Gentrification of hacking is by those studying, reporting, historicizing,
philosophizing, theorizing, aestheticing, curating (spit) it. As with
gentrification in general, it reifies the reification, a deft academic
opportunism, one might be so vulgar as to say the very product of
nettime and every growing crowd of cohorts. Amazon-ian in intent.

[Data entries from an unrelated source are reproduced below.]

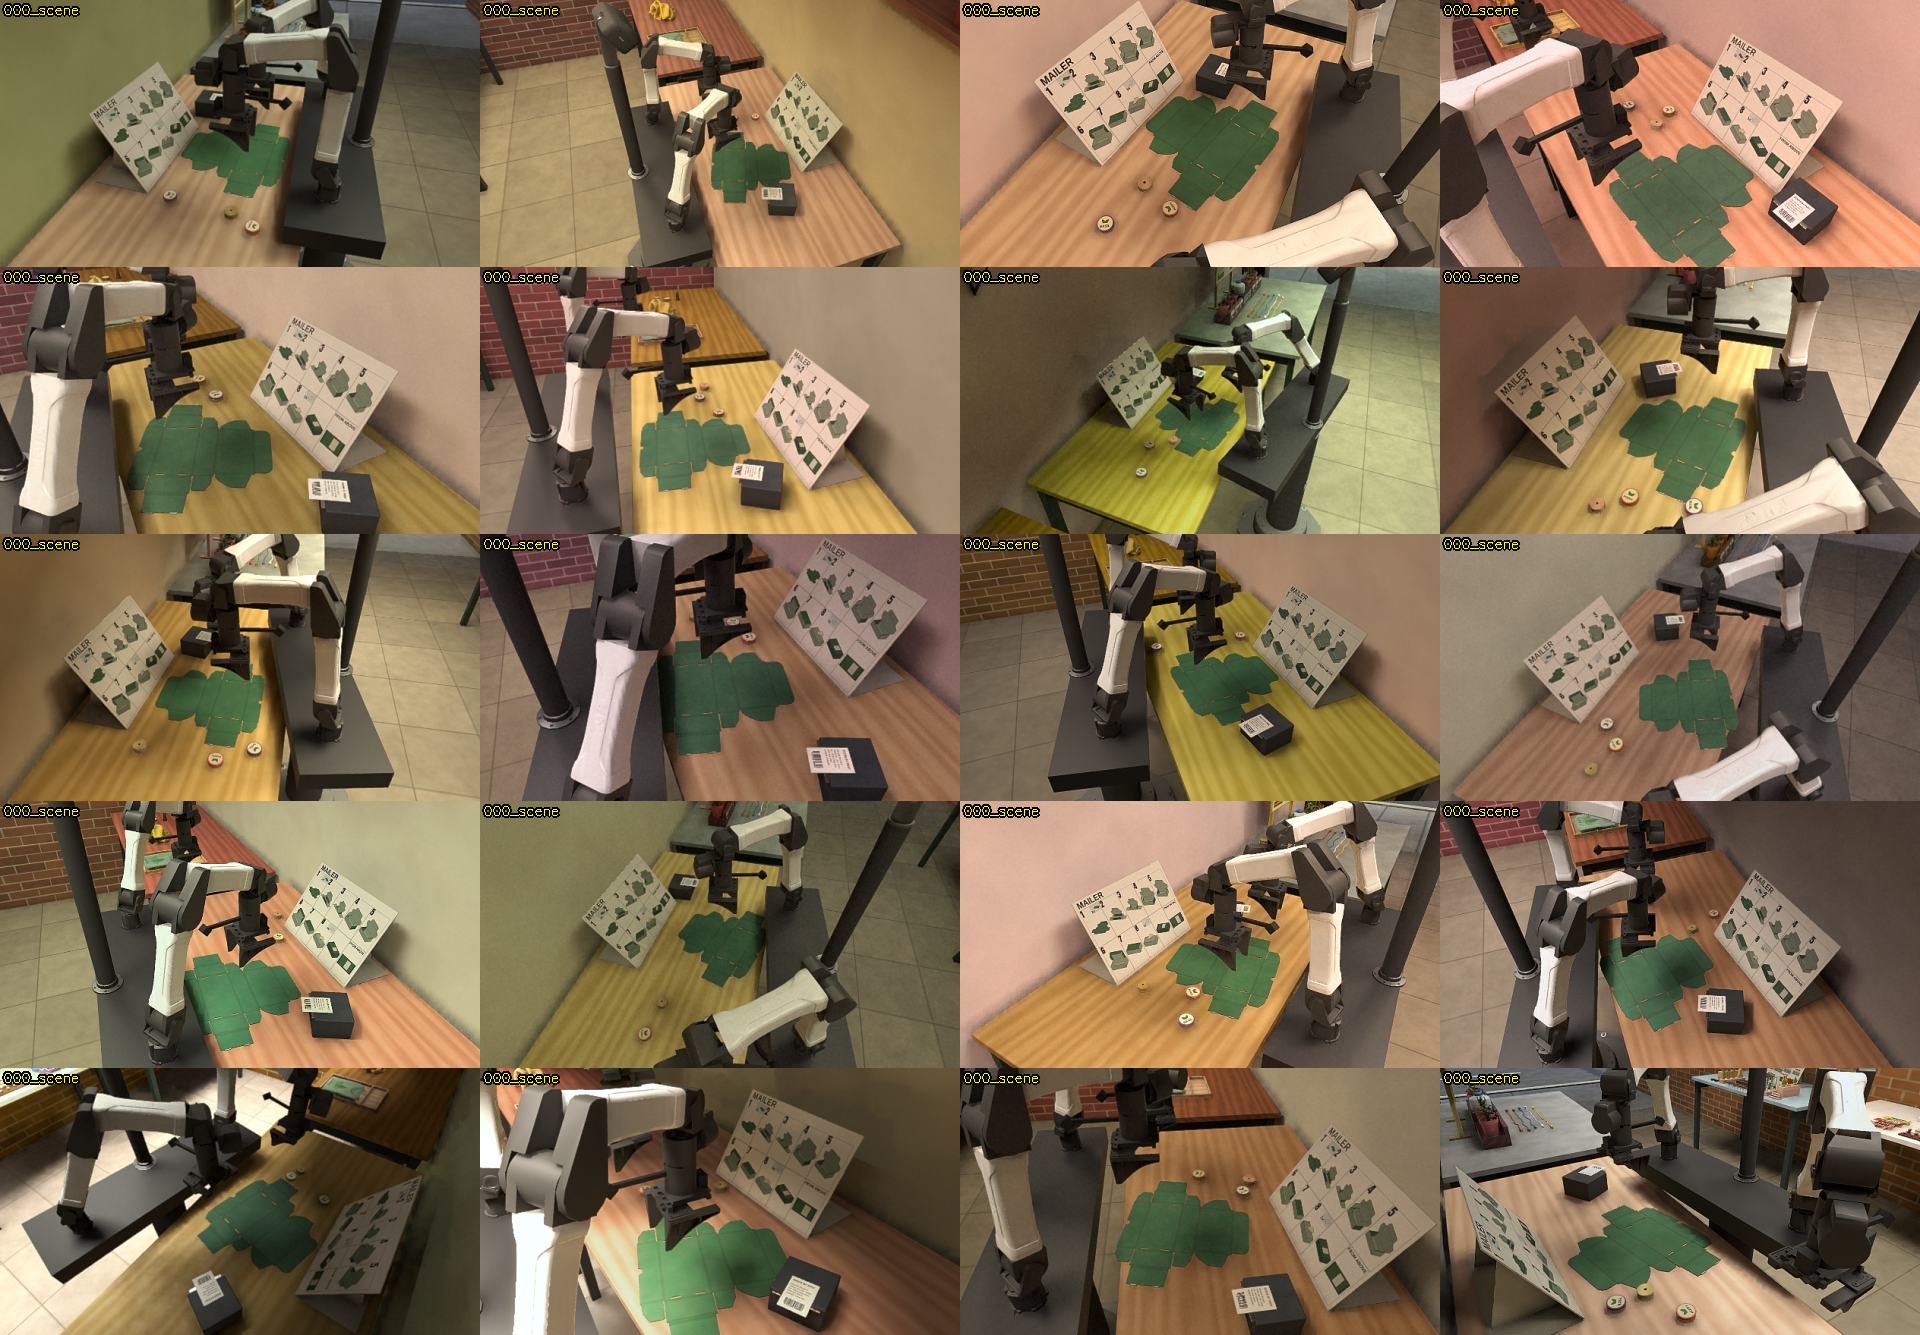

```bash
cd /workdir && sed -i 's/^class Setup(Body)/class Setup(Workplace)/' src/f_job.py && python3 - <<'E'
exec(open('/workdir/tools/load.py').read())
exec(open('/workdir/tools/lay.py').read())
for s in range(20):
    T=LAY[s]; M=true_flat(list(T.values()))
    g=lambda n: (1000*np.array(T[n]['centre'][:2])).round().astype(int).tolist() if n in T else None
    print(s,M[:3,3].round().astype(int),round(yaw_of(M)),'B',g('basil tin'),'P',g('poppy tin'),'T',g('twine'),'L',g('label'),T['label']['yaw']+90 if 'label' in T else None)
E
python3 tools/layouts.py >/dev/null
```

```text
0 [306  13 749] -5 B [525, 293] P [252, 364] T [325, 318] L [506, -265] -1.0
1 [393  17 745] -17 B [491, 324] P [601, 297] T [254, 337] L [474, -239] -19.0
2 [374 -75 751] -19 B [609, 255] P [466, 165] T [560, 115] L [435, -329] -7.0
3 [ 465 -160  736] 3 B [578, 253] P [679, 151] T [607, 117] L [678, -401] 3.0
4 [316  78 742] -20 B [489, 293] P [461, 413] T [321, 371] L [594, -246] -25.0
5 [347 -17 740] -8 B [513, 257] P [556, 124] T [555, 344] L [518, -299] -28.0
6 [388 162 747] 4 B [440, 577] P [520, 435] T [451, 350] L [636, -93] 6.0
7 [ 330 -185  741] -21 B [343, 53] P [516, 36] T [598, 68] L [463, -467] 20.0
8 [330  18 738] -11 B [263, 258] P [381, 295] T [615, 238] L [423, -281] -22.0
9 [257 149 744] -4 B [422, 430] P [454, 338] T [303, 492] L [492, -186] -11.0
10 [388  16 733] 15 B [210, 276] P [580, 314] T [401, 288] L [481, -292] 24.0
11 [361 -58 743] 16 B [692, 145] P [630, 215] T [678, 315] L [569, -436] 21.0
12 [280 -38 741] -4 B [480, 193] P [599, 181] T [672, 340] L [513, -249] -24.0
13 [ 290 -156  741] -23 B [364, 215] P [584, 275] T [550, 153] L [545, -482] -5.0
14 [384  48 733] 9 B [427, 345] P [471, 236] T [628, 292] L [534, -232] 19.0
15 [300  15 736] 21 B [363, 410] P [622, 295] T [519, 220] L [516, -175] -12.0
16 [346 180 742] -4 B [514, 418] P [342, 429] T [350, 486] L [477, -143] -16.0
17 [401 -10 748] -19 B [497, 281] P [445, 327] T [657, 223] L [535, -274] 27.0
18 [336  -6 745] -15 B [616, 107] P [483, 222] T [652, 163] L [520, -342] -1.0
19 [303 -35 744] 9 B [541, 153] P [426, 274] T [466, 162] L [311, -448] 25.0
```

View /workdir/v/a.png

Gentrifiers dare not hack, but do inveigle their way into hacker havens,
publish about hackers, testify against hackers, consult with governments
about hackers, speechify hackerdom at security fora, advise film and
media about hackers, produce hacker-derived aesthetic objects, even
advise crude and obnoxious hackers about advancing careers as
hacker, ex-hacker, hacker informer, undercover cop, covert agent
academic with hacker cred, and if all goes well sign on to distinguished
institutions, cybersecurity corporations, and duplicitous NGOs like
In-tel-Q where PhDs are taxidermied for showboating at DefCons
and CCCs, then on to global appearances via speaker bureaus
and paid conferences,

Gentrifiers are allegeric to jail themselves but do exploit the few
hackers who get nabbed through the assistance provided to
law enforcement by gentrifiers, not least by celebrifying hackers
so that officials are induced to go after them for budget enhancement.

So goes gentrification in all its vile piggish manifestations. Behold the
origin of the term to cloak, deceive, defuse dissent, advance the
interests of property holders. White hat hacker cartels are making
a killling policing gentrification cyber real estate.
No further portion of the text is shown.